A Rap Punchline is a bold statement . It doesn’t have any sort of filter on it, making it the truth and nothing else. When a punchline consists of this, it usually consists of a person’s opinion on very significant events pertaining to their lives, to political parties in their country, and even disastrous events that already transpired. People usually think of rap punchlines as lines a comedian would say while they were in a show, usually composing of two-liner jokes. But a punchline in a rap song is very different from what most people would assume. Timeless laws are the sayings that we always hear in life, from different people we’ve met throughout our life. They are laws of wisdom that never get old. Phrases like “I keep my friends close but my enemies closer” is a typical law that you’ll hear in every other rap song that you come across. If there are any more that you think would fit into your rap, you could add it in and work around it. A witty metaphor could also be used when you make rap punchlines. It will need to be very deep and creative if you want any sort of reaction from your fans. Anything mediocre and you would end up with crickets instead of cheers. When you use a metaphor, it’s typically used in a way that is self-glorifying, making the rapper seem bigger and better than they really are. Now, since you know what a punchline is, it’s time to learn how to write punchlines for you rap lyrics.

7 Steps to create amazing rap punchlines:

  1. Research what your punchline is going to be about.

You could do this by reading various books, surfing the internet, or even just write up a bunch of metaphors that you find interesting. There are thousands of amazing wordplay or even just wise words online, so go ahead and “borrow” it and then you can edit it to your style and to make it fit who you are as a person.

  1. Carry out some research for ideas when you’re stuck.

If you can’t find anything in the books, or you’re outside without any internet, just look around you and write the first thing you find that you want to write about. No notebook and pen? Just insert it into the notes in your phone. A lot of songs are frequently inspired by past events, things that are happening around the person, and even just everyday moments that we go through.

  1. Figure out what sort of bar structure you’re going to use.Bar, in music theory, is a measure with four counts. So when rapping, it’s basically a sentence with four counts in it. A typical verse in a rap song will consist of 16 bars.
    The term gets thrown around a lot in hip hop, so people will have different opinions on what a bar is.

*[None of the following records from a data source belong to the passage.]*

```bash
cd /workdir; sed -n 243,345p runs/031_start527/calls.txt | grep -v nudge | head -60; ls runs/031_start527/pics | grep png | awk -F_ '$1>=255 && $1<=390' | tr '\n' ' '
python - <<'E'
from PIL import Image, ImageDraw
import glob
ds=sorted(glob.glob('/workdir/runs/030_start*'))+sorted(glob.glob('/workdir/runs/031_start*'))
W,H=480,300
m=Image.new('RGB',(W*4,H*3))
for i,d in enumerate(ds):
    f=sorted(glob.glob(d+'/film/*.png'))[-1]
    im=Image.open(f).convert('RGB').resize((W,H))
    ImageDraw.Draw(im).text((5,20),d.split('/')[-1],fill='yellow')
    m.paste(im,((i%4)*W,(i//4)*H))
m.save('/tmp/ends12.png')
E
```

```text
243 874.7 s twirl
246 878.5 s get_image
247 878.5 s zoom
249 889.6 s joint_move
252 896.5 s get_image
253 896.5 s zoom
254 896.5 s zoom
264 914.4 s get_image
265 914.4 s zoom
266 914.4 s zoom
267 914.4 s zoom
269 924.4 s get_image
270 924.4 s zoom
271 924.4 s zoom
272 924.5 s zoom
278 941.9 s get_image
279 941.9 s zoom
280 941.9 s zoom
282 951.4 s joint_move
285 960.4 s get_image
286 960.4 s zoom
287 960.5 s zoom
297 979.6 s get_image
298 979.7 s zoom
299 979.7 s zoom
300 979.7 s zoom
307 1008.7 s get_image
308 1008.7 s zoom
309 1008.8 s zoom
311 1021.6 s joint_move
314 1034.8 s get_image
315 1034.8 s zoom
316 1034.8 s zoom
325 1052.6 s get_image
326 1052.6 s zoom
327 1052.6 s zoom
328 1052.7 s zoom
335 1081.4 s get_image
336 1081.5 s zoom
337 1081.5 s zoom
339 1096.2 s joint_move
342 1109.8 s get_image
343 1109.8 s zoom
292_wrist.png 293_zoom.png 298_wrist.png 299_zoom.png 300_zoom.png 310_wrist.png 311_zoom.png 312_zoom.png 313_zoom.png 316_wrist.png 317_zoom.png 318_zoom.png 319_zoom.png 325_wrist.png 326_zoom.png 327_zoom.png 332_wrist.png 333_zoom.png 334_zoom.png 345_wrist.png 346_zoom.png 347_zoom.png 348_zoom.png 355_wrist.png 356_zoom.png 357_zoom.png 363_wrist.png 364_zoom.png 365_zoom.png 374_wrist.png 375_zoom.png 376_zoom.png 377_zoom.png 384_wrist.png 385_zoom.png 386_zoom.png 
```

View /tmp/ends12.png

Don’t worry about it, unless you’re in a freestyle rap Battle.

Rappers usually go with the normal -4-4 bar structure, meaning that there should be two rhymes with every fourth beat of the song, or even a -2-4-4 scheme, which means that the second and fourth beat of the first line along with the fourth beat of the next line should rhyme.

  1. Once you know what to write about, write a simple sentence first.

This is where the magic happens. Once you understand what you want to write about, just write down a simple sentence. Don’t worry about if it’s too straight forward or what not, because you’ll be able to edit it in a few seconds. You could write about anything here. Your dog dying, trying to dis your opponent or anyone in general, or maybe even something that you feel strongly about.

  1. Put it in the bar, and edit it if necessary.

You’ll have to make it fit if you want to be able to use it. If you’re using a rap flow skeleton, it would be best to fill in the blanks with some other words. You’ll eventually need to rephrase it so that it fits into your structure and has better impact. It will also have to fit the beat of the rap instrumental, if you’ve already chosen one. No one would want to listen to a rap song that’s off beat, right?

  1. Find the second meaning/ rhyme.

Once you’ve finished writing and editing your first line, it’s time to find your second line/ rhyme to match your first one. You can choose to find the rhyme for the first line and go from there, while others choose to find the meaning of the whole punchline then get the rhyme after. Go with whatever is easier for you and continue from there. Just make sure that it fits well with the first line and it doesn’t get too obscure. You can’t rap about getting famous in the first line and then jump to finding your lover in the second line. It doesn’t match.

  1. Rephrase it to fit the bar and the flow.

After you’ve found the second rhyme/ meaning, you now have to do the same thing that you did to the first line: edit and rephrase. You might want to shorten it, or maybe add more words to make it fit better. Just remember to make sure the meaning connects with the first one and that it flows well. !Attention Rap Artists, Singers & Songwriters! Let Us Guide You!! We have a lot of content on this blog.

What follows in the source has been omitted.